The result too often is that only attorneys and those who can afford attorneys have rights, because they can sue. If you're a regular Joe, you don't have any rights, say the city and the trial judge, because they've orchestrated it that there's no precedent to protect you when the city repeats the same bad acts they did to Motal.Reversing, the Arkansas Court of Appeals, per Judge Kenneth S. Hixson, ruled in favor of Motal. Now the city claims it will appeal to the state Supreme Court.
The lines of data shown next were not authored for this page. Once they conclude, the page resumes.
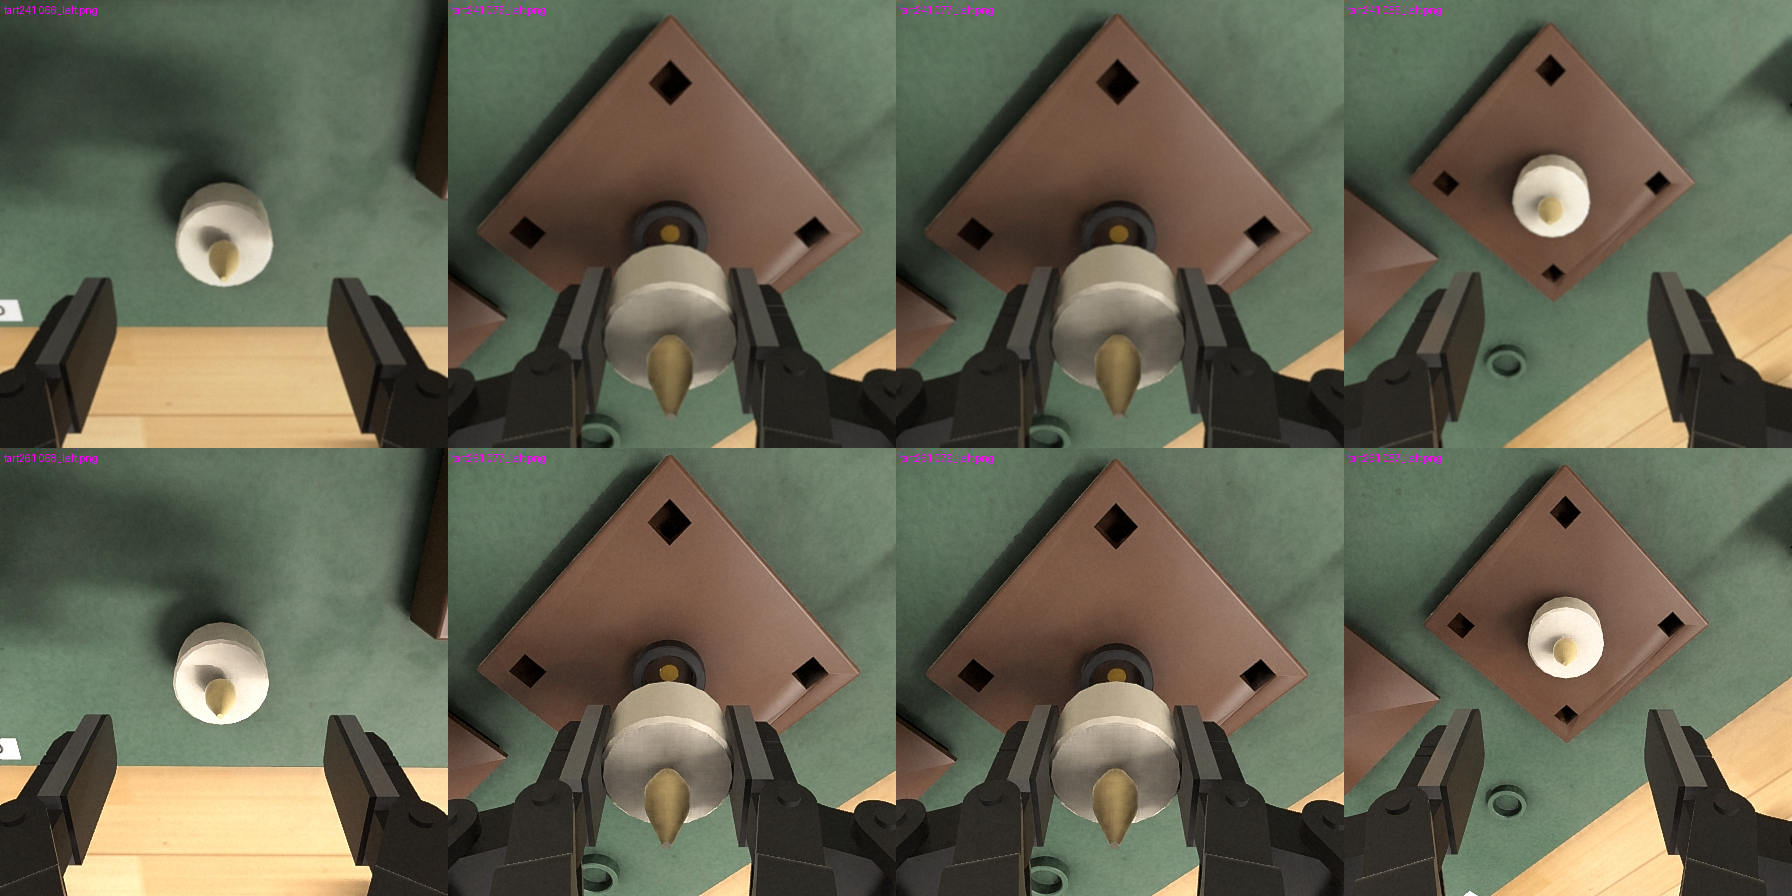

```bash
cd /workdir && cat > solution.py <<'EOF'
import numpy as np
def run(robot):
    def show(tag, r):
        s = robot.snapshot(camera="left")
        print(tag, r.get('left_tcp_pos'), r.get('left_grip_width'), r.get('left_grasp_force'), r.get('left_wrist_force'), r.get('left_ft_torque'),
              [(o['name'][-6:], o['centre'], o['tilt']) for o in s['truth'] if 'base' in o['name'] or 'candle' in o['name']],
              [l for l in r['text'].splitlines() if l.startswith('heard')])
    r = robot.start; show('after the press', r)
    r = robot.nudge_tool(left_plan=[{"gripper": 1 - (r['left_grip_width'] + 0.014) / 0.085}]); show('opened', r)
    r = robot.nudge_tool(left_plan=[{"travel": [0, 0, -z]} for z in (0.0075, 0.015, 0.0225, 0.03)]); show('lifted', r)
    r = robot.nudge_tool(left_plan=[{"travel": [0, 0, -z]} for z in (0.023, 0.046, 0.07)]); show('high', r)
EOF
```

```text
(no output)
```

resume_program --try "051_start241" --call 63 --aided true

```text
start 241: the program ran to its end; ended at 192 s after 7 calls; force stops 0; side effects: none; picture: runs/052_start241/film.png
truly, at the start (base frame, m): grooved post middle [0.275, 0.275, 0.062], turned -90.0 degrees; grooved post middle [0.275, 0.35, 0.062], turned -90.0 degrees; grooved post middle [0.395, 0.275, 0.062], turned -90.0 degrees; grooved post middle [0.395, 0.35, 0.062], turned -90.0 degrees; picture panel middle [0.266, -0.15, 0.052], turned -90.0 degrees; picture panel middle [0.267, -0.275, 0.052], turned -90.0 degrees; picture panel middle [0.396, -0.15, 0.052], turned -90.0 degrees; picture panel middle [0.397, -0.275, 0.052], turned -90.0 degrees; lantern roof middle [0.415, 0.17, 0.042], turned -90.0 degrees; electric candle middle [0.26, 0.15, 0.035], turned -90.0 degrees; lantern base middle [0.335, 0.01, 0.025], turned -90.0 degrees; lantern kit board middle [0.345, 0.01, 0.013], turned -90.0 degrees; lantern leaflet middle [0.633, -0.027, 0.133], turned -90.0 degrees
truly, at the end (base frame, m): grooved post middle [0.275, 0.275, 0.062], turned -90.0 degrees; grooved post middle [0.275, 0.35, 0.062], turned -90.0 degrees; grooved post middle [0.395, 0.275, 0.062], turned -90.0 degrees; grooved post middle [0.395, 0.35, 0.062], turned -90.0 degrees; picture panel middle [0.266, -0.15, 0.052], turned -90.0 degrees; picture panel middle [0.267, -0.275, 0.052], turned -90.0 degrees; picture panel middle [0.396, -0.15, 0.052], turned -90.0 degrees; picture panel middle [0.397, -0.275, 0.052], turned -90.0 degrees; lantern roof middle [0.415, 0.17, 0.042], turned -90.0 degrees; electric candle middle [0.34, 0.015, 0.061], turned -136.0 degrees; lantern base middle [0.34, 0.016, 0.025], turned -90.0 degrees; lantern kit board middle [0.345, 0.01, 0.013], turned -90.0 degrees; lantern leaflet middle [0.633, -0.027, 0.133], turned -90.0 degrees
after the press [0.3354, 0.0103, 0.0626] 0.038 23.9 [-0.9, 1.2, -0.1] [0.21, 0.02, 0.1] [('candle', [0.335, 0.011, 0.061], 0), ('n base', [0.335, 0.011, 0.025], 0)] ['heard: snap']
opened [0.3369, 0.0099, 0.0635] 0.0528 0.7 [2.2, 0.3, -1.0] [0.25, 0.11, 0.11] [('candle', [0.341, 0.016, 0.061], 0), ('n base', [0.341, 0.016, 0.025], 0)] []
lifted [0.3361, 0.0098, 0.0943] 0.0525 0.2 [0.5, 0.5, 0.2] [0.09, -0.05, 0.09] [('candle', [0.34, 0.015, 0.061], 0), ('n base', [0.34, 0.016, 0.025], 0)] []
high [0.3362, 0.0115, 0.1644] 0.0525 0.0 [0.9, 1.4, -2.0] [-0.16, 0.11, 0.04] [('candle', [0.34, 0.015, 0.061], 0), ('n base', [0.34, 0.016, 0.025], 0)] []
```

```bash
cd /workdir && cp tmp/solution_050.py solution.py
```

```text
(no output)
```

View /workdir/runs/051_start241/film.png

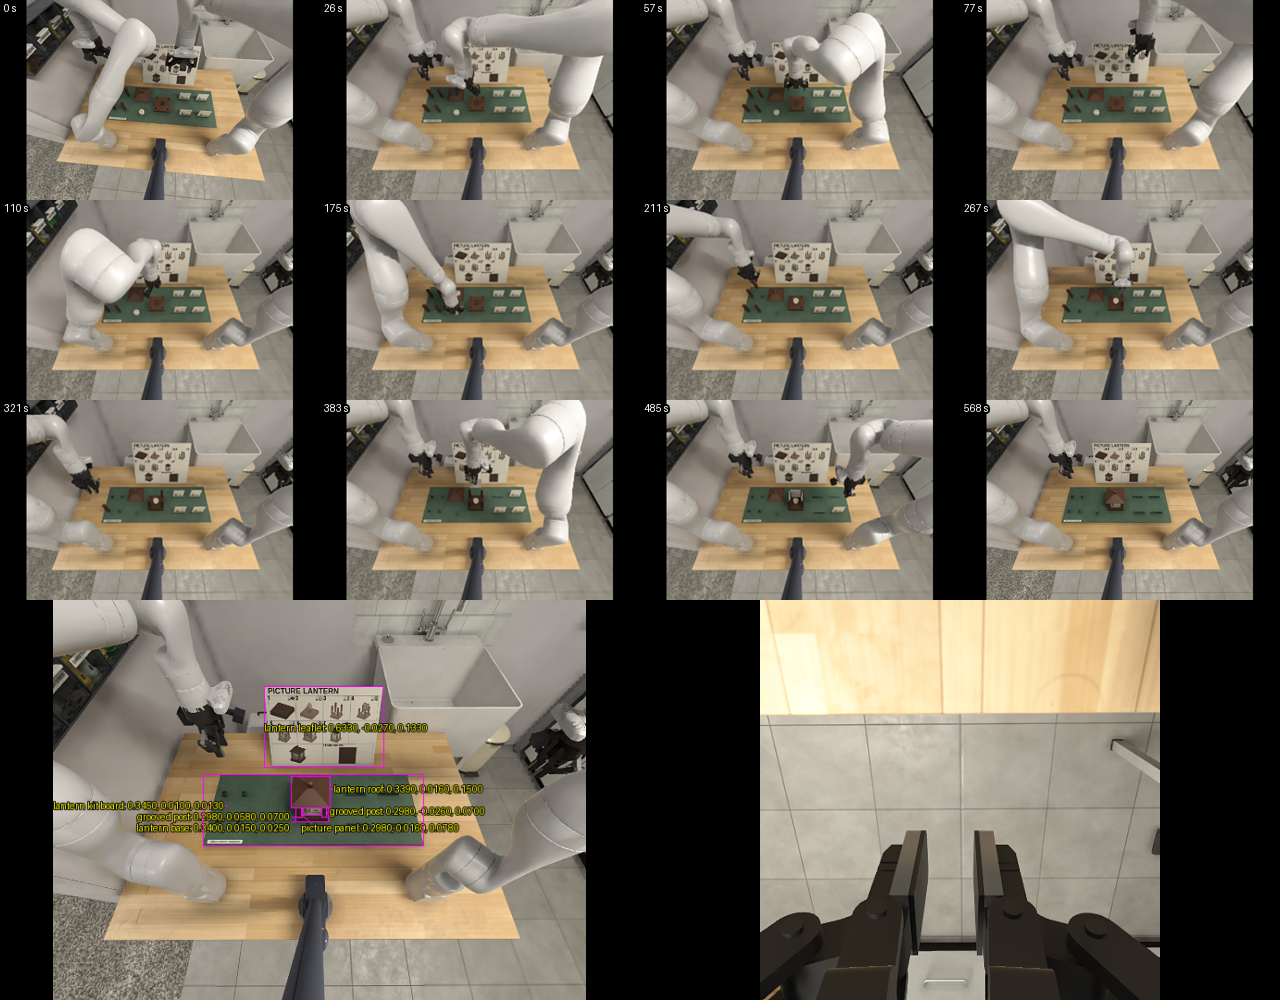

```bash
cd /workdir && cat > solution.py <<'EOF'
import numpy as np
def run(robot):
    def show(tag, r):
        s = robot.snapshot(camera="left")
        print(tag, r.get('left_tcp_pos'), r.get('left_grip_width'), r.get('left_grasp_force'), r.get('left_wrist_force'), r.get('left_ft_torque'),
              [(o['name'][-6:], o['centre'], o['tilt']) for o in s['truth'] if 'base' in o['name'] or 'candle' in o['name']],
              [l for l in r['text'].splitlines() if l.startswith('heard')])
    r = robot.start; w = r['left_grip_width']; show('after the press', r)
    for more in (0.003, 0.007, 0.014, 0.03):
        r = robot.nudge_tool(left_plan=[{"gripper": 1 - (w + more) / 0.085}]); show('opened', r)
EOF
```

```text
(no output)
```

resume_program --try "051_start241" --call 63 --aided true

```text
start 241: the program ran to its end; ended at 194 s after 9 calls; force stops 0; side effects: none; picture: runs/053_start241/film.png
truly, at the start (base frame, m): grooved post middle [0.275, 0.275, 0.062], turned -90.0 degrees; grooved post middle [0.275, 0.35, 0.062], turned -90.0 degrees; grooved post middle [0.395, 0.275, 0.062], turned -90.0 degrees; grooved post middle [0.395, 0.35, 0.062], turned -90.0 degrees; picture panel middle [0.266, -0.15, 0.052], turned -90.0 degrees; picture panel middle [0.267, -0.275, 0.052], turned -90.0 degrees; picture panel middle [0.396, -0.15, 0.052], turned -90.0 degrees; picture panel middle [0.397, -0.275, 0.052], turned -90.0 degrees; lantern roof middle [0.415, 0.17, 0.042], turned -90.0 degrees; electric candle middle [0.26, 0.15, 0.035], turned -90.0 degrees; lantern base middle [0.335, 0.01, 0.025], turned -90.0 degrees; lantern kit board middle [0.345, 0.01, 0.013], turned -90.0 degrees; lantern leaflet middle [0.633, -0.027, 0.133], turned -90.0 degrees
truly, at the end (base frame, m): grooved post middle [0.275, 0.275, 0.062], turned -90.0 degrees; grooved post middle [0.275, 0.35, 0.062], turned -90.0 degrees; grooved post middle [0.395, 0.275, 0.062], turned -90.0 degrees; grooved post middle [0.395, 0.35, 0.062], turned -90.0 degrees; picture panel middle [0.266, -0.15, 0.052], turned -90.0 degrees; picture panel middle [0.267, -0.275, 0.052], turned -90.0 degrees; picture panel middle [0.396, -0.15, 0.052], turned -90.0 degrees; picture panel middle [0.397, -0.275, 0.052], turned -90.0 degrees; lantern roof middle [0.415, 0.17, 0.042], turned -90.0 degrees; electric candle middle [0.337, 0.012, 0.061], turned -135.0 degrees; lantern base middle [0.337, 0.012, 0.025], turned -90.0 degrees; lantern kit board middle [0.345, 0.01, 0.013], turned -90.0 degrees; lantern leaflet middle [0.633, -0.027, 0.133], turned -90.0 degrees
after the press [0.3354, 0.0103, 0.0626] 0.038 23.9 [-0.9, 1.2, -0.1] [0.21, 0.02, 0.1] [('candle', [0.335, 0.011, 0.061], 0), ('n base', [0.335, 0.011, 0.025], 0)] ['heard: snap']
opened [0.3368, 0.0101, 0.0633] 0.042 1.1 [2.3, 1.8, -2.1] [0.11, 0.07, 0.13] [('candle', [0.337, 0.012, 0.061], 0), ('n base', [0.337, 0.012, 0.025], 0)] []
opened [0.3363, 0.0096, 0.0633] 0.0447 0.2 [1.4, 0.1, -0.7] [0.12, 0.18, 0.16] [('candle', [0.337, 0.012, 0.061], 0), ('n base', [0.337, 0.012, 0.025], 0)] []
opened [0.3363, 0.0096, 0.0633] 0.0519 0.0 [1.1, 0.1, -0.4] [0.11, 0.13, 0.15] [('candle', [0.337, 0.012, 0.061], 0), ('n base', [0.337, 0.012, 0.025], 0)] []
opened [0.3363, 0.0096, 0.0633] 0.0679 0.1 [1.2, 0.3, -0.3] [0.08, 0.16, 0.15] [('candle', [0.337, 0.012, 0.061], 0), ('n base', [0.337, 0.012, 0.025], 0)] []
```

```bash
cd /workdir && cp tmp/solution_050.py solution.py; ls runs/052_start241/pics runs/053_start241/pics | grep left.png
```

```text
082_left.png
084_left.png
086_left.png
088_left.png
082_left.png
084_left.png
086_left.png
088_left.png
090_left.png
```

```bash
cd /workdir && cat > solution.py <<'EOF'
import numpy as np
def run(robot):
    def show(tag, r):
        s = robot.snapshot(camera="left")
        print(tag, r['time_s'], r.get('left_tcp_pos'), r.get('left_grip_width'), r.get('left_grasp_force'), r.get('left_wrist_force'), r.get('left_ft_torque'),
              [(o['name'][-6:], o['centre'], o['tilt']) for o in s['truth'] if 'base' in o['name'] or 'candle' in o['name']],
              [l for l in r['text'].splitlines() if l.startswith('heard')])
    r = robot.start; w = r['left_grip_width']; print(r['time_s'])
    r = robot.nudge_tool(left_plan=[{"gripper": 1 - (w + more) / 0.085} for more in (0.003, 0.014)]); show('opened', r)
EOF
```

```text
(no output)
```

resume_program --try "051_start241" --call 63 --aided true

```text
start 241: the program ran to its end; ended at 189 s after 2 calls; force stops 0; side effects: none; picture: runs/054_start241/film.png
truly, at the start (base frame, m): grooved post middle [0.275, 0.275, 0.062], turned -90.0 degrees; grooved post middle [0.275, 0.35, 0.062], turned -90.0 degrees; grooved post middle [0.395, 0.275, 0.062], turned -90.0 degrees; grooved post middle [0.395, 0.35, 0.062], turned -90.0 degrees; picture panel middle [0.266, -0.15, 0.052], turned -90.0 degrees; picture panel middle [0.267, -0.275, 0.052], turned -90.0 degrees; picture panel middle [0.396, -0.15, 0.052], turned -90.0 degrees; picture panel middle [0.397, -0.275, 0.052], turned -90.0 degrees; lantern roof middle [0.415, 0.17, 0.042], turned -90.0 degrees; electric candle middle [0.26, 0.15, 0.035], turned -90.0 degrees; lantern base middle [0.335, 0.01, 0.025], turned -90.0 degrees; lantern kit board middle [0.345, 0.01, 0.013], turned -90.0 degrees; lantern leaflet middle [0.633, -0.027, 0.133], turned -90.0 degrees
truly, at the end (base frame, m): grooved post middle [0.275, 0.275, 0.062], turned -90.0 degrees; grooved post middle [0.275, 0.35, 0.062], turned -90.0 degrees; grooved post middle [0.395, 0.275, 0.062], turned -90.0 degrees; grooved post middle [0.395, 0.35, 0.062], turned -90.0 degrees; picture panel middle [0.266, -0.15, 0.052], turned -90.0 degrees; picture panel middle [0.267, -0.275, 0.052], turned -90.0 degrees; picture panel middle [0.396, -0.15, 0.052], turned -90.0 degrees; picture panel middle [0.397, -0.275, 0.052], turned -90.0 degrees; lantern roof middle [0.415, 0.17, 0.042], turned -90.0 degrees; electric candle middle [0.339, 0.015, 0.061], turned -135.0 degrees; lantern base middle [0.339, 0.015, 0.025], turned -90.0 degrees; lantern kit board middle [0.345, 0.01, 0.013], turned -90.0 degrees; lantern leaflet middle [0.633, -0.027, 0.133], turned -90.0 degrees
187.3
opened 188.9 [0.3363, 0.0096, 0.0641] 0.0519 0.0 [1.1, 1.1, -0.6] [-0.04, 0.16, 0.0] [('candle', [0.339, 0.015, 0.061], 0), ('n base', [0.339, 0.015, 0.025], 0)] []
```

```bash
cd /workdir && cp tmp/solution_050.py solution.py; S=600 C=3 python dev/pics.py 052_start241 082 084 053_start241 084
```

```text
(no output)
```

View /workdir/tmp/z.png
Professor Steinbuch predicts the city will not succeed, despite a dubiously reasoned dissent by Judge Raymond R. Abramson, who would have ruled the case moot ("these are not the droids we're looking for") and parroted the city's argument. Judge Hixson was an attorney in private practice before going on the bench. Judge Abramson was a municipal police court judge and a city attorney.
Steinbuch is right in his reasoning and his prediction. Shame on the LRPD and the City of Little Rock. They seem to fundamentally misunderstand that a public record belongs to the public. They are only its custodians.
The opinion piece is Robert E. Steinbuch, "Photo" Finish, Ark. Democrat-Gazette, May 22, 2020. With University of Arkansas Professor John J. Watkins, Professor Steinbuch and I are co-authors of the treatise, The Arkansas Freedom of Information Act (6th ed. 2017) (excerpt of prior edition at SSRN), which Judge Hixson referenced.
The case is Motal v. City of Little Rock, No. CV-19-344, 2020 Ark. App. 308 (Ark. Ct. App. May 13, 2020), also available from Justia.